Syria Insight: IS-rebel battle highlights Daraa's growing insecurity

Syria Insight 23
8 min read
30 November, 2022

In June 2018, a self-declared affiliate of the Islamic State (IS) group prepared for a final showdown against the Syrian regime amid a terrifying hailstorm of Russian airstrikes.

The Khalid ibn Al-Walid Army and its incarnates had occupied a slither of territory close to the Golan Heights for much of the war, its fighters imbued with lofty ideas of global jihad and forged in the tribalism of southern Syria.

In the final days of its existence, it stood alone against a surprising alliance of Syrian rebels and regime troops, losing control of the Yarmouk Basin in a matter of days.

Fast forward four years and remnants of the militia are believed to have re-emerged in the paradoxical post-opposition world of Daraa politics where former rebels, now nominally part of the regime security apparatus, are at war with IS again. 

Armed locals and former rebels in the Russian-backed Eight Division this month prepared for a final assault on some 20 to 30 alleged IS operatives holed up in the Tariq Al-Sad neighbourhood of Daraa Al-Balad.
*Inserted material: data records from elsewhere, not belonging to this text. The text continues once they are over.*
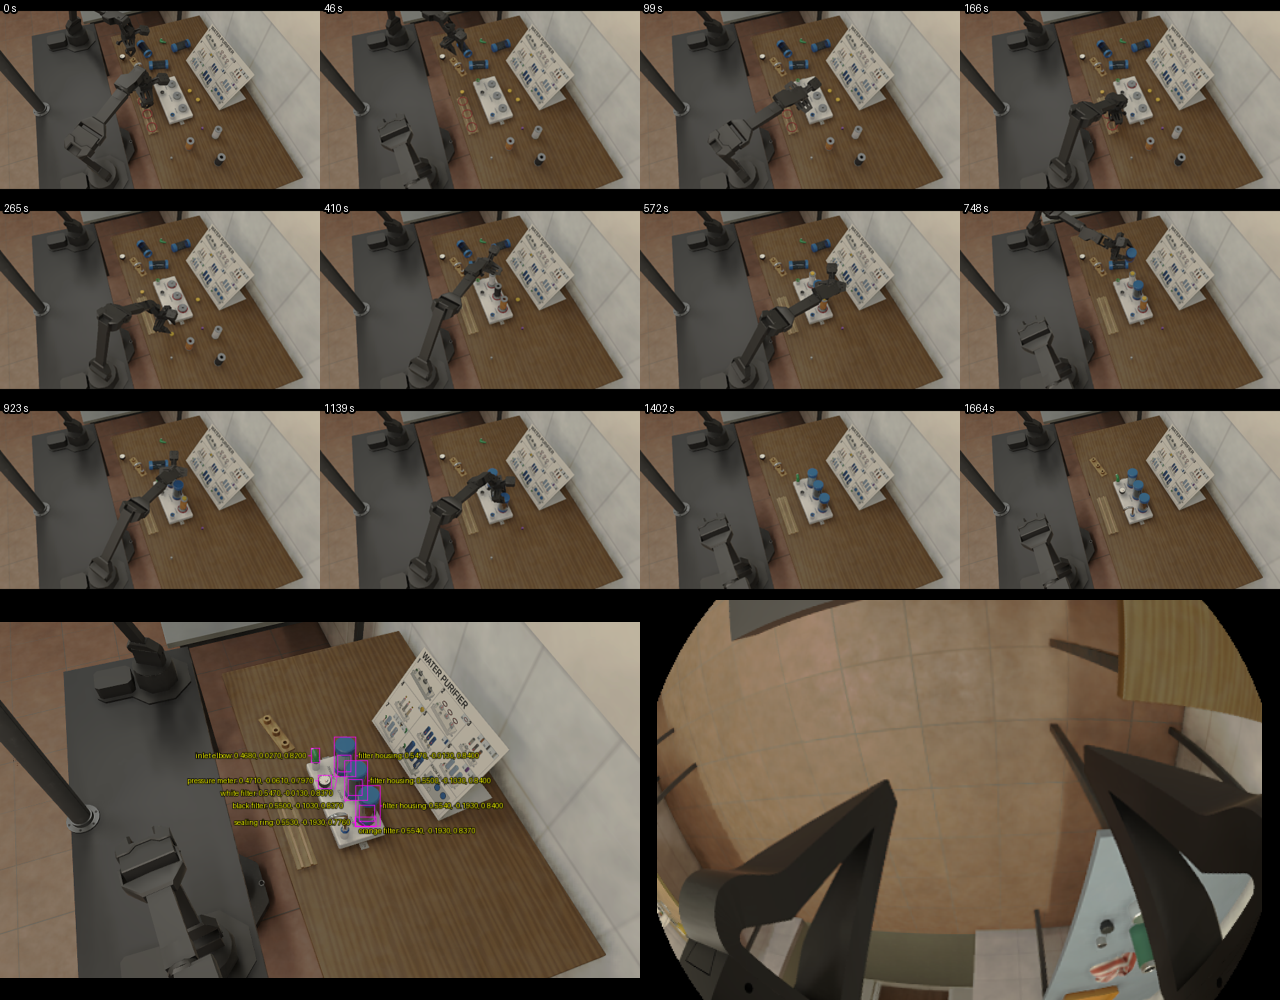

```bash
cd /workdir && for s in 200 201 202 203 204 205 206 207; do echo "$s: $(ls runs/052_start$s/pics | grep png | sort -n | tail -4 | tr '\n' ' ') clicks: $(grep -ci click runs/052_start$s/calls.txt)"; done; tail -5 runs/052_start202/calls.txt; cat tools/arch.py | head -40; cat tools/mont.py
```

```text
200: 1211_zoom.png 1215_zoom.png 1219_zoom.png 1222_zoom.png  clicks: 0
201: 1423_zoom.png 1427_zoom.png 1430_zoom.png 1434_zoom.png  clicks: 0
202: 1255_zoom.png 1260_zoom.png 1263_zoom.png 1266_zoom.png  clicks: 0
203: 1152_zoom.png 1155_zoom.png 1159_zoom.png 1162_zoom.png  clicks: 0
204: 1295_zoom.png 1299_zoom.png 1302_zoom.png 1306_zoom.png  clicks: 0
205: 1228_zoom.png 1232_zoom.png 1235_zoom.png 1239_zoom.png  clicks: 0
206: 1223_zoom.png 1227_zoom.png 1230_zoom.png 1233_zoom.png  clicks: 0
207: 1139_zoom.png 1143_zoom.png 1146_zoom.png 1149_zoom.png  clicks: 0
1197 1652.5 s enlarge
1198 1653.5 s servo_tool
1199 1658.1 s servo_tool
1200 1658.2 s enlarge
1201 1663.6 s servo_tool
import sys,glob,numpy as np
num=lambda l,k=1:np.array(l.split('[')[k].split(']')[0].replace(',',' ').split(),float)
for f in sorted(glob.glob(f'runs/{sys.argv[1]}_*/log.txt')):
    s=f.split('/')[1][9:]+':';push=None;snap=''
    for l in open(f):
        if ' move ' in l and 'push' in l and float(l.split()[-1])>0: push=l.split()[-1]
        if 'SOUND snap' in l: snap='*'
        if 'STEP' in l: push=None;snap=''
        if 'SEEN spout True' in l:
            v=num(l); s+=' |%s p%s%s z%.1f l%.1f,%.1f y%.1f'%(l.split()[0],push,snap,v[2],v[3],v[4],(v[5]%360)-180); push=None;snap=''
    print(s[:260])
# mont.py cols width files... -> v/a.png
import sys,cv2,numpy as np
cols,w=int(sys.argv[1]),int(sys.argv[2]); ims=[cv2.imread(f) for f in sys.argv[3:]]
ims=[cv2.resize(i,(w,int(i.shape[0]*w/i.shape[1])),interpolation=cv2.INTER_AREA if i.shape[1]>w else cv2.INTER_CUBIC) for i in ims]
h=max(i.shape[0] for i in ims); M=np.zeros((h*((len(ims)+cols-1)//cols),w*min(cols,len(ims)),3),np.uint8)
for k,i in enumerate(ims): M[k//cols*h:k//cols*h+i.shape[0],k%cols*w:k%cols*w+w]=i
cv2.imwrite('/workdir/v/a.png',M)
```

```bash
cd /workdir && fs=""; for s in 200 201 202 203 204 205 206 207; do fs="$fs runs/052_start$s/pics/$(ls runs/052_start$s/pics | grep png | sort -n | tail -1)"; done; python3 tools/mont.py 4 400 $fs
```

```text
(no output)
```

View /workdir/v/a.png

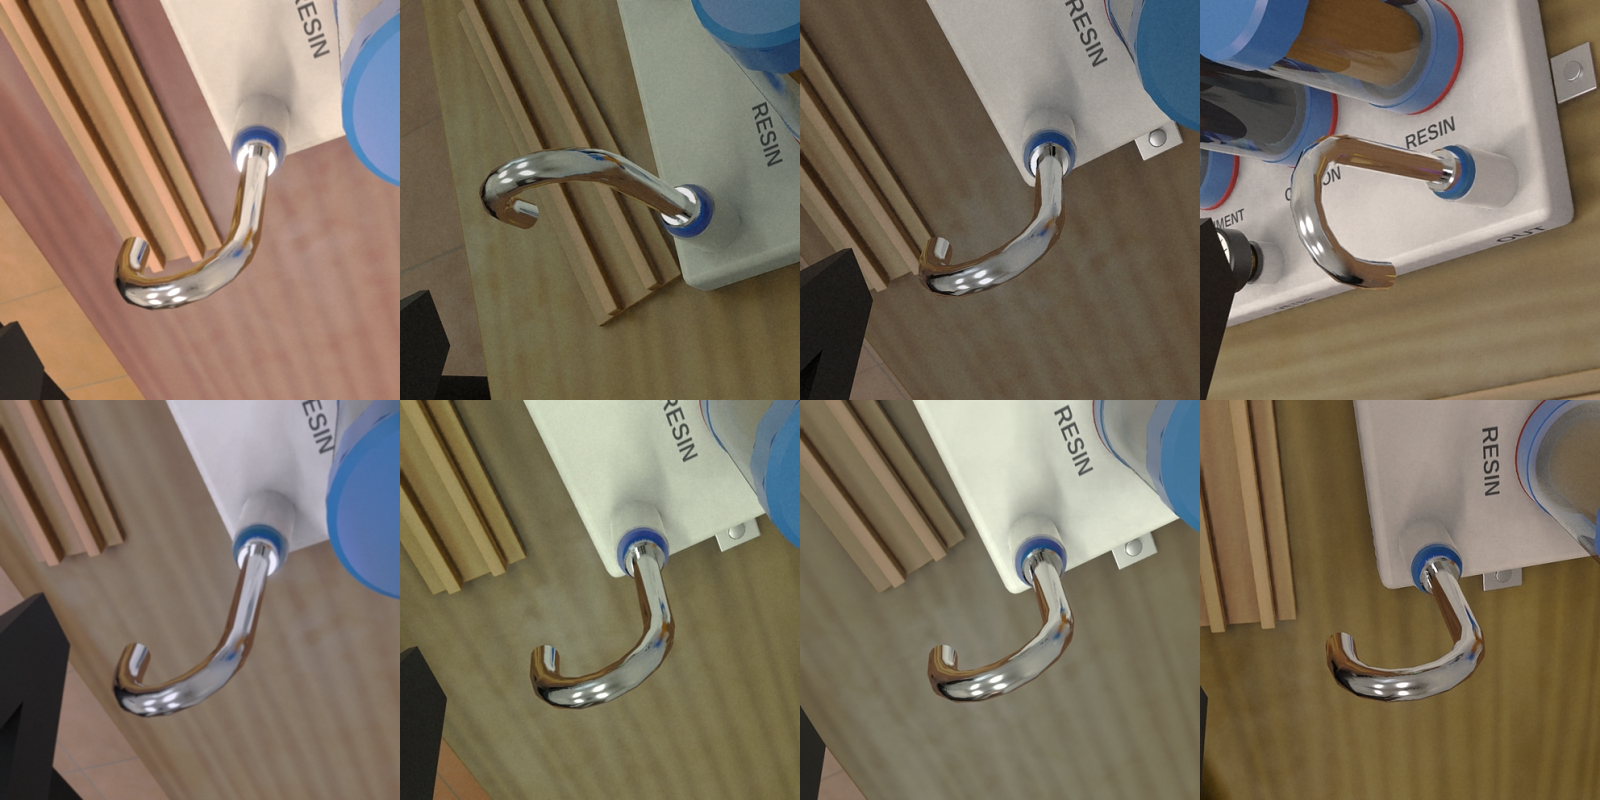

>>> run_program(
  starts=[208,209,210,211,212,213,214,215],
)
"The IS-linked Khalid ibn Al-Walid Army announced its formation in 2016, incorporating an array of jihadist sympathisers from outside the Yarmouk Basin and locals from the Al-Baridi clan"

After a four-day siege, the rebels stormed the base on 15 November uncovering the bodies of nine IS fighters and three civilians. The targets of the operation - two local militants known as Hafu and Harfoush - slipped through the cordon, melting into the Daraa countryside.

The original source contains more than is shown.